Ainda nos primeiros tempos no Russell, antes do
surgimento da Tevê Manchete, já havia na parte traseira do edifício-sede de
Bloch Editores - que dava para cenário ao fundo onde existiam velhos sobrados coloniais, maltratados pelo tempo e encarapitados nas colinas, e por trás da
Igrejinha da Glória, - uma área coberta e outra ao ar livre, com piso branco de
granito.
Ladeava e compunha esse espaço assim vestido,
e que traía no traço simples o gênio inconfundível de Oscar Niemeyer, um alvo,
magnífico salão natural, que, saído das entranhas do edifício, tinha ao fundo a
área construída onde se aninhavam as dependências de apoio de copa e cozinha.
Dessarte, aquelas construções singelas
em aparência, como que lançavam os visitantes para composição que encantava à
primeira vista, eis que o convidado se perguntaria se não estava em magnífico
salão, com o céu azul do meio-dia ao alto, com as mesas distribuídas pelo
branco assoalho do piso granítico, a que
ladeava espelho d'água, e ao fundo, como se fora cenário, repontavam velhos
casarões que formavam, por assim dizer, o entorno da construção em que se
entrelaçavam o sol do meridião, o horizonte do Rio antigo, o azul do teto
celeste, e o branco agressivo, daquele ambiente em que o gênio de Niemeyer
reponta na parte e no todo, em jóia arquitetônica que, de repente, para alegria
de quem ama o belo, se descerra aos olhos do visitante.
Ao invés dos refeitórios da imprensa,
em geral metidos em áreas confinadas, que careciam de ar condicionado, Adolpho Bloch, como se estivesse realizando
o gesto mais simples, a exemplo de o que fazia no antigo edifício da Frei
Caneca, ali naquele espaço da antiga praia do Russell, à beira da baía de
Guanabara plantado, seria sempre o anfitrião bem-humorado e, em geral,
sorridente, convidando a todos, com os seus expletivos e o sorriso franco, para
que fruíssem de o que se preparara para aquele almoço.
Como capitão de empresas, o jeitão
natural punha todos à vontade. Tinha decerto os seus preferidos, como Cony,
Murilo Melo Filho, Justino Martins e um que outro tipo estranho, que gozaria de sua
predileção por tempo determinado. No que me concerne, sempre me recebeu com a naturalidade de sempre, a
mim que lá aparecia mais para o fim do
mês, ou quando o Ministro de Estado estivesse fora.
Adolpho gostava de carnes, como veria nas suas preferências em
restaurantes parisienses - mas isso é outra estória. Nesta me ocupo de um
senhor grande anfitrião.
Era um prazer privar-lhe da
companhia, e da ocasional piada ou da última de fulano ou sicrano.
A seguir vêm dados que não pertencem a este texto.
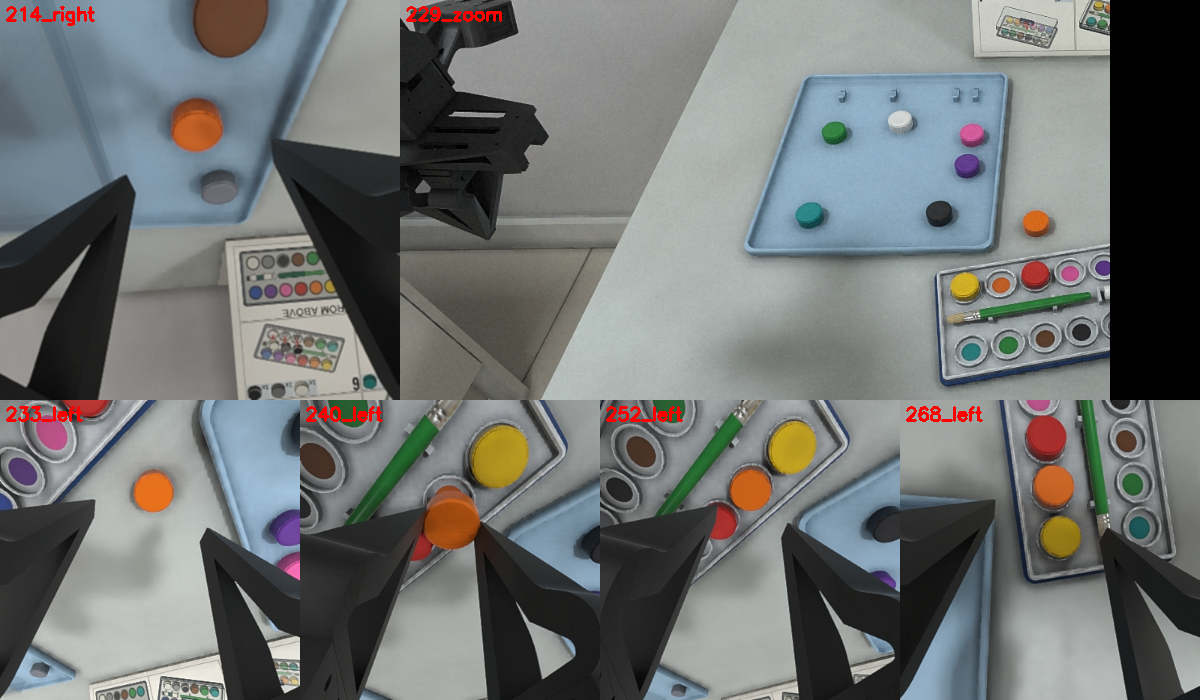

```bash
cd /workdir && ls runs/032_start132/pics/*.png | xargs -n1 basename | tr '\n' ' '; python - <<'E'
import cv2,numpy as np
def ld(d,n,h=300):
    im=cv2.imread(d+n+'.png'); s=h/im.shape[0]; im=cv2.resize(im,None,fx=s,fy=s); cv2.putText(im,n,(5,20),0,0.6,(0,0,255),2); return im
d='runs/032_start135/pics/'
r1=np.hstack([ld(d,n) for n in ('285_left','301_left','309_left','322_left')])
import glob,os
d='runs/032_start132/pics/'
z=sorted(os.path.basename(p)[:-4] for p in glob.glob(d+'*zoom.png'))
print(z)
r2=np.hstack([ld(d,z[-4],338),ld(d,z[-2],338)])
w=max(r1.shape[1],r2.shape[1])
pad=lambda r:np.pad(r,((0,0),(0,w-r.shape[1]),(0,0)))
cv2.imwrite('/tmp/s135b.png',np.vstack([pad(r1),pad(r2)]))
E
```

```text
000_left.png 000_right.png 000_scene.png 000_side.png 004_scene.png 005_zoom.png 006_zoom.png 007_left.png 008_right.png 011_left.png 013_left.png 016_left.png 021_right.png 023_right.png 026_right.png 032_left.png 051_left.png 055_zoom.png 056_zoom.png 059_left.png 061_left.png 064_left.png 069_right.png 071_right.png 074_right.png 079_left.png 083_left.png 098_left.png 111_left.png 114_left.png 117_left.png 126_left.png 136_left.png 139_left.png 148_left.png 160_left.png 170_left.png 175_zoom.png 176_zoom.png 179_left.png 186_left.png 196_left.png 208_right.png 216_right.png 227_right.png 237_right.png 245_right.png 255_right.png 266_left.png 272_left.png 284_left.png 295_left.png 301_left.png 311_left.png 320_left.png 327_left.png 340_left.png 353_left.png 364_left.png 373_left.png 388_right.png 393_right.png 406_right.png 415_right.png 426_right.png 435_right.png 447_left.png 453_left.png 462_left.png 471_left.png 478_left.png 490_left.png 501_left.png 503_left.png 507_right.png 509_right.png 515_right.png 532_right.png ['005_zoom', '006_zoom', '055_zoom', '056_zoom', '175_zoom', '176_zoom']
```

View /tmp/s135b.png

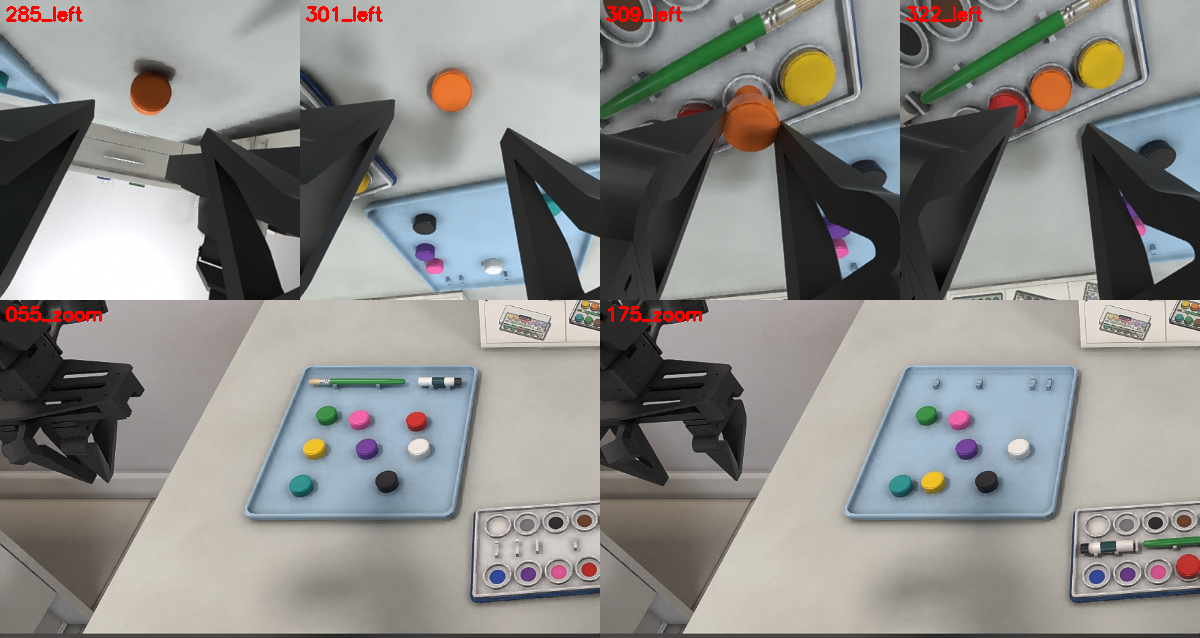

Todas as novidades ele dizia com um
piscar maroto nos olhos brilhantes, muita vez repetindo para que confirmasses a
tua concordância com a sua interpretação.
E então dizia : "Não é verdade, isto ?"
Pedia apenas concordância, e o fazia
naturalmente, sem querer impor nada. Eu só achava estranha a construção e me
perguntava de onde tirava aquela peculiar composição verbal.
Só muito mais tarde que me daria
conta de que a pequena frase vinha direto do russo, que o menino emigrante de
treze anos trouxera com ele, junto com algumas poucas peculiaridades de
expressão que haviam sobrevivido à dura travessia.